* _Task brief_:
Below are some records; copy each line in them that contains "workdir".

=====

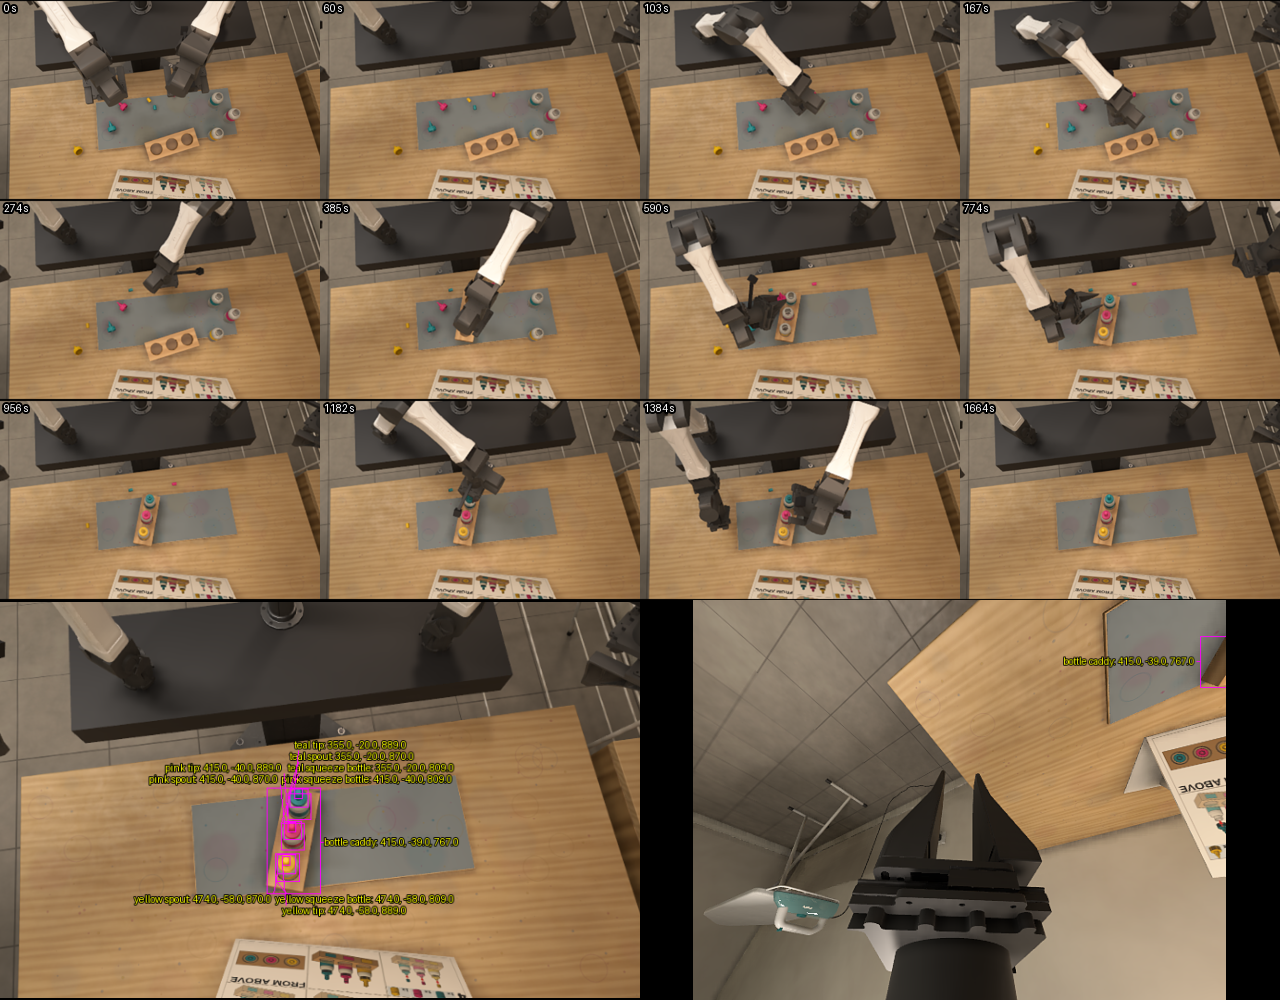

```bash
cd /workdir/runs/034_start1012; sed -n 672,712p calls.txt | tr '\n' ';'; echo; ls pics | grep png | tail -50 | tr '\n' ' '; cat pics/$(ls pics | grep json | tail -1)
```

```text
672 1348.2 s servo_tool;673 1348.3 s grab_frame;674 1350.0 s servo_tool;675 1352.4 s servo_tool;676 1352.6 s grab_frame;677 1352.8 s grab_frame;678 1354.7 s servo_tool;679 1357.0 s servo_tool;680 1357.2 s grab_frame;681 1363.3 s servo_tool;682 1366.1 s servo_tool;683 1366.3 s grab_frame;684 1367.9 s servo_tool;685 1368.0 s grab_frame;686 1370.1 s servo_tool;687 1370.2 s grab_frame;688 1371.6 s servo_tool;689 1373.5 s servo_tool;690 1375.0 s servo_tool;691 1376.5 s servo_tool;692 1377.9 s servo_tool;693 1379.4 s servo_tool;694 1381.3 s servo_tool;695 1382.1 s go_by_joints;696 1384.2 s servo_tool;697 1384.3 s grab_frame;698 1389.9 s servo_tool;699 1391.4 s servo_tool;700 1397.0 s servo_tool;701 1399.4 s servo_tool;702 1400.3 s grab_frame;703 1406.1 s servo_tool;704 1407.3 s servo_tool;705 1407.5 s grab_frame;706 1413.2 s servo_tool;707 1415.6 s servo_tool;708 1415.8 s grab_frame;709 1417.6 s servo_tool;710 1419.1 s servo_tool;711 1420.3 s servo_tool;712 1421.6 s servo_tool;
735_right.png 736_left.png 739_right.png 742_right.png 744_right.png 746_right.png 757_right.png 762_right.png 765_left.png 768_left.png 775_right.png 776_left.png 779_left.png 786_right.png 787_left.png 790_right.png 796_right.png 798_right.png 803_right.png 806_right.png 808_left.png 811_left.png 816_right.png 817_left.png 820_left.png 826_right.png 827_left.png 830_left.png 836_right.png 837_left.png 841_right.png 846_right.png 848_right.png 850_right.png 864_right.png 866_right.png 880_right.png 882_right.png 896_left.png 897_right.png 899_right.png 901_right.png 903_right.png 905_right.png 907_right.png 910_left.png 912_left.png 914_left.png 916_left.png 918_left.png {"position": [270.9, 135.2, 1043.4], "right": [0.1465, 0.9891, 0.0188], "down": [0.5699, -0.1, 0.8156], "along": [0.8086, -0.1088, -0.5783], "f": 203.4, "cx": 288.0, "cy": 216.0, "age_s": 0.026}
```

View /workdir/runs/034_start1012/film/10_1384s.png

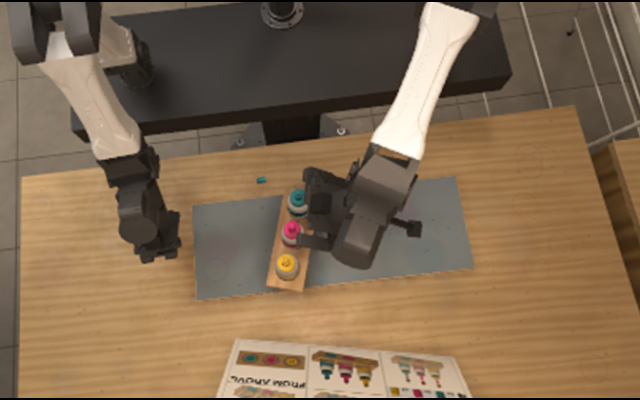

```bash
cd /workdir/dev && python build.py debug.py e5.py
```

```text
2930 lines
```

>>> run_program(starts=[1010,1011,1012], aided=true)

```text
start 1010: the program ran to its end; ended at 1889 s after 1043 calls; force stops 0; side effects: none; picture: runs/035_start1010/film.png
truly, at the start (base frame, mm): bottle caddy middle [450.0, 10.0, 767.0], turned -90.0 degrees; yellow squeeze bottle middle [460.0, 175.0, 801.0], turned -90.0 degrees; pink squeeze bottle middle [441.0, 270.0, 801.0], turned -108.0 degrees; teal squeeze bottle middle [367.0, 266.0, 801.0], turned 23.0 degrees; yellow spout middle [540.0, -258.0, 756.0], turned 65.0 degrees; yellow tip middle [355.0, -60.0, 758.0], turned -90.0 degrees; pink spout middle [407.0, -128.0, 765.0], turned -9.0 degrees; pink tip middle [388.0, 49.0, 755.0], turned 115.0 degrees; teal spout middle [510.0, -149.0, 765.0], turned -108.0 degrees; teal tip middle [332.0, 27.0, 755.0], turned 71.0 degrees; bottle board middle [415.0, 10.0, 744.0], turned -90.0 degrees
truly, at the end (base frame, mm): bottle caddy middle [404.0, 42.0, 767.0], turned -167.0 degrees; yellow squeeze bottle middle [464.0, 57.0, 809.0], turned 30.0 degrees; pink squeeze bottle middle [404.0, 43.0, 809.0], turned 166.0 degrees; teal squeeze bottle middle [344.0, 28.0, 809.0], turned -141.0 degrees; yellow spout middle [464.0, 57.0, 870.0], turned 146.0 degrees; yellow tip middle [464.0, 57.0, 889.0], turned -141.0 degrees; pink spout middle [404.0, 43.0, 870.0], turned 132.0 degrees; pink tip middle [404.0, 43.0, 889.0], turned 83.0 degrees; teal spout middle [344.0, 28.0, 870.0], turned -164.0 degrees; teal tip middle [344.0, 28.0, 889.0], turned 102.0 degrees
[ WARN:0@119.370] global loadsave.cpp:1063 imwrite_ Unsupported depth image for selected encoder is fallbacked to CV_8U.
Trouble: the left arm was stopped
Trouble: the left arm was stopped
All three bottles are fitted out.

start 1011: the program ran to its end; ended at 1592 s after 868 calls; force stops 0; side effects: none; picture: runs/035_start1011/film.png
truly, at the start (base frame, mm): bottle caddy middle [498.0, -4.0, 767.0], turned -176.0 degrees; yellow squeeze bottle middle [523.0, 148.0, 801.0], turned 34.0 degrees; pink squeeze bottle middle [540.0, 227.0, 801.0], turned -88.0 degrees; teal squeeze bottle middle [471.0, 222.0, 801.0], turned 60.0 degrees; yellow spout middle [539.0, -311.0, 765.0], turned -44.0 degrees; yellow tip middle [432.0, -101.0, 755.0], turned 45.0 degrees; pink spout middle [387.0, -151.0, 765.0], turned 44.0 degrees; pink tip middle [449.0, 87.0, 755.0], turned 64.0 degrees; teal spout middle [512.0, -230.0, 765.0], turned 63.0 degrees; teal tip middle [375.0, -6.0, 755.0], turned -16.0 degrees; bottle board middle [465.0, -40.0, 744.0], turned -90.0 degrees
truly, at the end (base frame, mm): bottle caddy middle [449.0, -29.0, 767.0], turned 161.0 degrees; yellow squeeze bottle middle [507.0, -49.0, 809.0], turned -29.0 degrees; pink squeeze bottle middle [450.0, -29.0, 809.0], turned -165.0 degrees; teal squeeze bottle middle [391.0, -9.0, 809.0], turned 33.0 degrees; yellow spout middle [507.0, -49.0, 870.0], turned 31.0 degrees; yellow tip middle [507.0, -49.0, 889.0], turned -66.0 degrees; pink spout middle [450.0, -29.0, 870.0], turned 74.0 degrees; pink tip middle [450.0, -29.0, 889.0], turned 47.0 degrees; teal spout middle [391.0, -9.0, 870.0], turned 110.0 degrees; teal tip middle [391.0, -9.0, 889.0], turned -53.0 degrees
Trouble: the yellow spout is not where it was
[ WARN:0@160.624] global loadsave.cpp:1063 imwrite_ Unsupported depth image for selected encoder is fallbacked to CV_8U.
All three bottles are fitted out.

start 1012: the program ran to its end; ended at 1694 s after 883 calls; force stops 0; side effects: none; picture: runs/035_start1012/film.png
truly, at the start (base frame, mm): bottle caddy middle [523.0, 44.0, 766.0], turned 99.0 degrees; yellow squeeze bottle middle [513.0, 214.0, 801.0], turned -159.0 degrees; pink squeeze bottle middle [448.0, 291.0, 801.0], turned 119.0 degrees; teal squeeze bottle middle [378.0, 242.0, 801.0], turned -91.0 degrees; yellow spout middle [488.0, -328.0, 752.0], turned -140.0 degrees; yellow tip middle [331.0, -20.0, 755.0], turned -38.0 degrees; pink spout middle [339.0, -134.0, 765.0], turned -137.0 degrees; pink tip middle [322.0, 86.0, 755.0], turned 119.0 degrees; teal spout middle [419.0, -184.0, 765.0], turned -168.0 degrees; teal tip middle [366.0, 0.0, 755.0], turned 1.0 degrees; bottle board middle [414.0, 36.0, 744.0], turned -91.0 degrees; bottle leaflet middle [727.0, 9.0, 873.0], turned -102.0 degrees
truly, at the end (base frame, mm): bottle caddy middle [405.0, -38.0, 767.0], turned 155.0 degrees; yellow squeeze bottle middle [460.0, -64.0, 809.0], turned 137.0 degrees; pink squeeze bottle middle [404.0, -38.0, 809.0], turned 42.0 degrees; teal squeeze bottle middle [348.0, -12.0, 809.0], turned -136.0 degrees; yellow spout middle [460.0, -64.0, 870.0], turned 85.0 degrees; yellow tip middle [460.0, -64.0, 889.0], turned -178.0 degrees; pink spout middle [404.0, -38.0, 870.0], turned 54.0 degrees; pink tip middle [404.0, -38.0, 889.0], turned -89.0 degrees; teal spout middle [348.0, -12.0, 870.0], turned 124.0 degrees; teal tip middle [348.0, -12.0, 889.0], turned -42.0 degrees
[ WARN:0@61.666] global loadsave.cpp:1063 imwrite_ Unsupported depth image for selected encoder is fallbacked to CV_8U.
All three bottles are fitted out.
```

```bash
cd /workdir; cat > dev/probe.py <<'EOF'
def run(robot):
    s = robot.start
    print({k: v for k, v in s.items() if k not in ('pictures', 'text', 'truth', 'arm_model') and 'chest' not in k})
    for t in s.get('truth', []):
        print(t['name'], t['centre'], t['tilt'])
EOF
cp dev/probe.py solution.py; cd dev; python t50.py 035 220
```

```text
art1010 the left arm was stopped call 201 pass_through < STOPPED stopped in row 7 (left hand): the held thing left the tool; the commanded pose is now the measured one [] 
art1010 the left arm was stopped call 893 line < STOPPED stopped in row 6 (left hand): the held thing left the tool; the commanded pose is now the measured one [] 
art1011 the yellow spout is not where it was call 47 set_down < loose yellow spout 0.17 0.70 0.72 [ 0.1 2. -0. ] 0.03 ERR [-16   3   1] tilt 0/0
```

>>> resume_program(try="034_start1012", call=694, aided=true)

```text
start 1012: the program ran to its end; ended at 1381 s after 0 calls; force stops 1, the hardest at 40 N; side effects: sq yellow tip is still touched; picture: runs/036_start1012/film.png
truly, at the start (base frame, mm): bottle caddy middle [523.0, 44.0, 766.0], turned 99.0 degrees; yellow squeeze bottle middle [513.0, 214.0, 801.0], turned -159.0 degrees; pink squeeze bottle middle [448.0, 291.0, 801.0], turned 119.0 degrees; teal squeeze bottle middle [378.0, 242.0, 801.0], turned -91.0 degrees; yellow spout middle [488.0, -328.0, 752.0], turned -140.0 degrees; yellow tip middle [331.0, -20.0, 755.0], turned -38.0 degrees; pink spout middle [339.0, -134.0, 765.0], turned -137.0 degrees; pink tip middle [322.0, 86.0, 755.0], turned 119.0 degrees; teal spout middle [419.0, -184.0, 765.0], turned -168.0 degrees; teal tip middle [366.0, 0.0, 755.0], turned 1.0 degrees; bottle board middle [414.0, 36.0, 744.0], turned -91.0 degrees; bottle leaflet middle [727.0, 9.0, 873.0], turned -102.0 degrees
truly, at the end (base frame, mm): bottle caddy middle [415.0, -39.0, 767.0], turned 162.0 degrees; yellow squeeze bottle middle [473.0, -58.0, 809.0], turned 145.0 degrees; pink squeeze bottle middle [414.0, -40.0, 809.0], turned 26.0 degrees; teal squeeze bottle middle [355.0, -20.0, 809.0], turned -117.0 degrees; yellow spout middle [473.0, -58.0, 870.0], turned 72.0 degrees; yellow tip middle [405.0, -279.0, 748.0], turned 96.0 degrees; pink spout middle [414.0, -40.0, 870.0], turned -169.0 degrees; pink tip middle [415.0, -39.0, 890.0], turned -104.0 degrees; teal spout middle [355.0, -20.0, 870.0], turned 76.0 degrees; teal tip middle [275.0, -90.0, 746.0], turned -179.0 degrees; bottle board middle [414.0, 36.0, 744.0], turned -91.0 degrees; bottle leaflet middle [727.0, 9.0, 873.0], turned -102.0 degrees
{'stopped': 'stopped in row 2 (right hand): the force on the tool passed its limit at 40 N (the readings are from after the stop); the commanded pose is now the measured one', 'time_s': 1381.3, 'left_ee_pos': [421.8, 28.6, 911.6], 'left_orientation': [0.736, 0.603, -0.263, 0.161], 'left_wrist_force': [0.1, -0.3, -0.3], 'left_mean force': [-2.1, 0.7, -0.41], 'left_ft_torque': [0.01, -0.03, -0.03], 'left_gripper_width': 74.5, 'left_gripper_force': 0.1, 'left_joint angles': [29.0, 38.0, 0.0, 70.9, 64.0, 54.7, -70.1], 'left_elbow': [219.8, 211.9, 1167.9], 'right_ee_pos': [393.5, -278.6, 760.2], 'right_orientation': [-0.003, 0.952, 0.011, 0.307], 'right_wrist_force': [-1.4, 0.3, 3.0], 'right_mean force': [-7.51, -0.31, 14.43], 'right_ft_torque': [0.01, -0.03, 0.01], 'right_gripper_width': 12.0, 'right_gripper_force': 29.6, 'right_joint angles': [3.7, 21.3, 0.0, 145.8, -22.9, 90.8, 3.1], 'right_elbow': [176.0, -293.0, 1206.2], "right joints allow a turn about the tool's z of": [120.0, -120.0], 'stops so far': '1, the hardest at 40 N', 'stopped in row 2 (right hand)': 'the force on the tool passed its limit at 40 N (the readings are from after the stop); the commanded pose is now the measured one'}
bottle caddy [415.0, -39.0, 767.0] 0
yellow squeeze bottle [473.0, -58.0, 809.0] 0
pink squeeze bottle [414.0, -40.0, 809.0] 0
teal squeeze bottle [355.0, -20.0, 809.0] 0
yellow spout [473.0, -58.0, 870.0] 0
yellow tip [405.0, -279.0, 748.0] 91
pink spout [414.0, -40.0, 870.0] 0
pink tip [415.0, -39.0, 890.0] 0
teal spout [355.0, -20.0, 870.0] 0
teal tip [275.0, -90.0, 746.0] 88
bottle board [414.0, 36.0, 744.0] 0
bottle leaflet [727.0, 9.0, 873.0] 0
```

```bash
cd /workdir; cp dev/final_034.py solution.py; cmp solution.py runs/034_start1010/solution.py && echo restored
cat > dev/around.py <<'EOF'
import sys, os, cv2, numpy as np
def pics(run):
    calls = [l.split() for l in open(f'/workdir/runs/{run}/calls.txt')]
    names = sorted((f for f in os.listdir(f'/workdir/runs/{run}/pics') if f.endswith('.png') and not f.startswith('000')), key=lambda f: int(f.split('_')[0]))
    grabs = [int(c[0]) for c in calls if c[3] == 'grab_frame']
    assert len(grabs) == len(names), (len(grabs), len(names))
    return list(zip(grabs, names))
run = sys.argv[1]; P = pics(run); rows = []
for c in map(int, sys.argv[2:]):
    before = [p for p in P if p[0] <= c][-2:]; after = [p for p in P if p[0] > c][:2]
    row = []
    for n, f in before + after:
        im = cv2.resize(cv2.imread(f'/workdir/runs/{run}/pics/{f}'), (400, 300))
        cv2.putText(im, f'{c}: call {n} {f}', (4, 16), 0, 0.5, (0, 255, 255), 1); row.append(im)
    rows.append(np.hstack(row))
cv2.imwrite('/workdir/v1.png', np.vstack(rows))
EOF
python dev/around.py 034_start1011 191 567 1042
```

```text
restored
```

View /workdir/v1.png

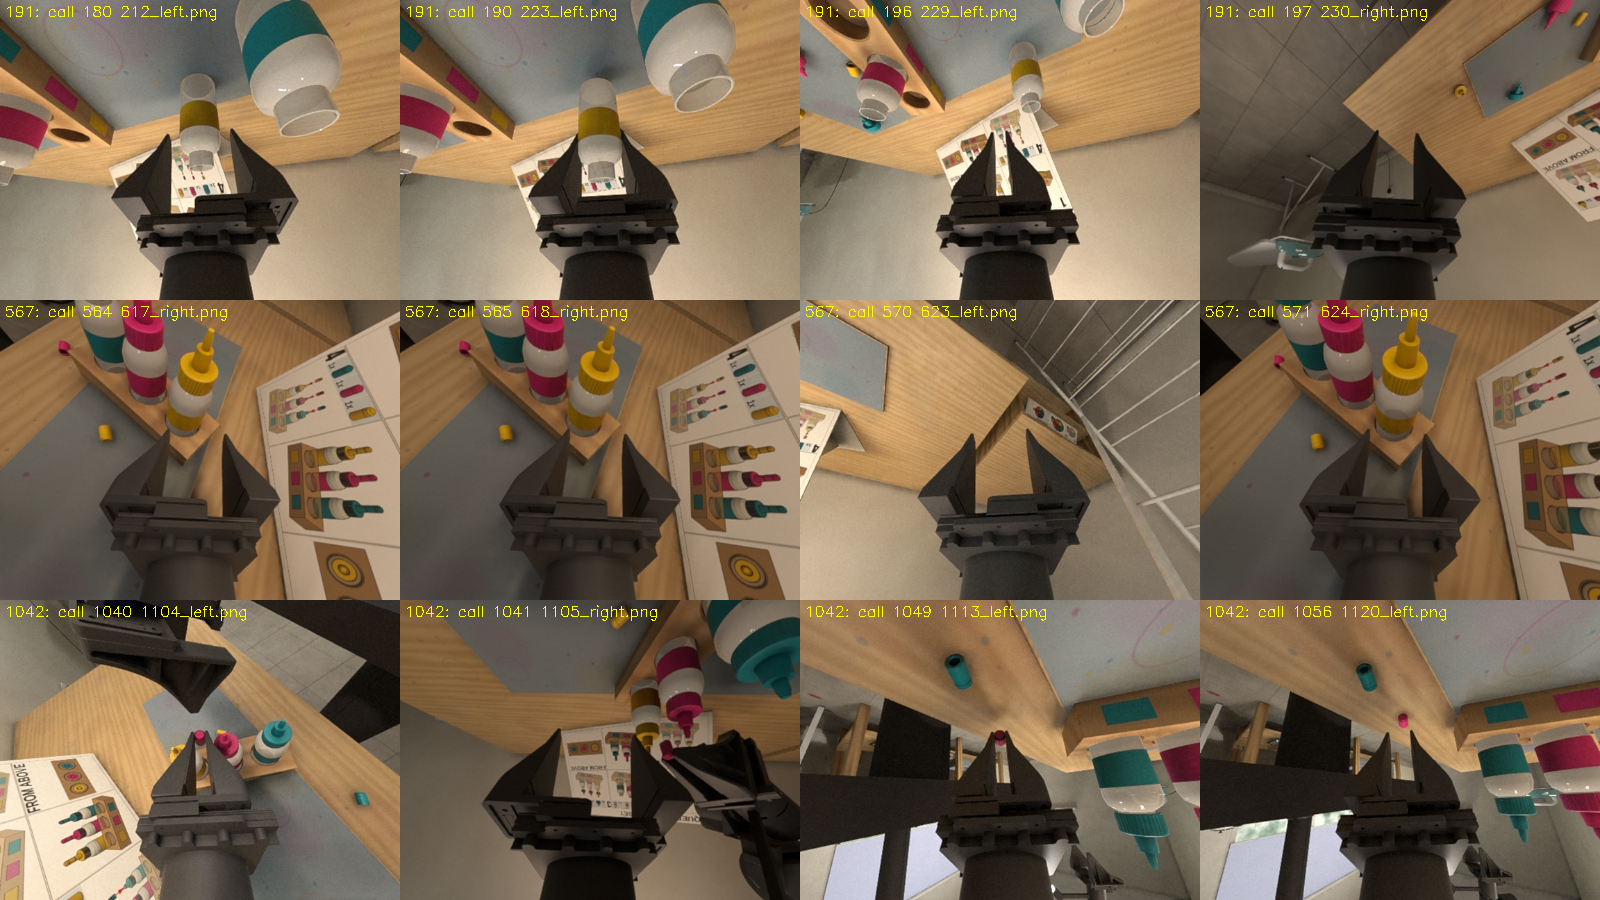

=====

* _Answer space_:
cd /workdir/runs/034_start1012; sed -n 672,712p calls.txt | tr '\n' ';'; echo; ls pics | grep png | tail -50 | tr '\n' ' '; cat pics/$(ls pics | grep json | tail -1)
View /workdir/runs/034_start1012/film/10_1384s.png
cd /workdir/dev && python build.py debug.py e5.py
cd /workdir; cat > dev/probe.py <<'EOF'
cd /workdir; cp dev/final_034.py solution.py; cmp solution.py runs/034_start1010/solution.py && echo restored
    calls = [l.split() for l in open(f'/workdir/runs/{run}/calls.txt')]
    names = sorted((f for f in os.listdir(f'/workdir/runs/{run}/pics') if f.endswith('.png') and not f.startswith('000')), key=lambda f: int(f.split('_')[0]))
        im = cv2.resize(cv2.imread(f'/workdir/runs/{run}/pics/{f}'), (400, 300))
cv2.imwrite('/workdir/v1.png', np.vstack(rows))
View /workdir/v1.png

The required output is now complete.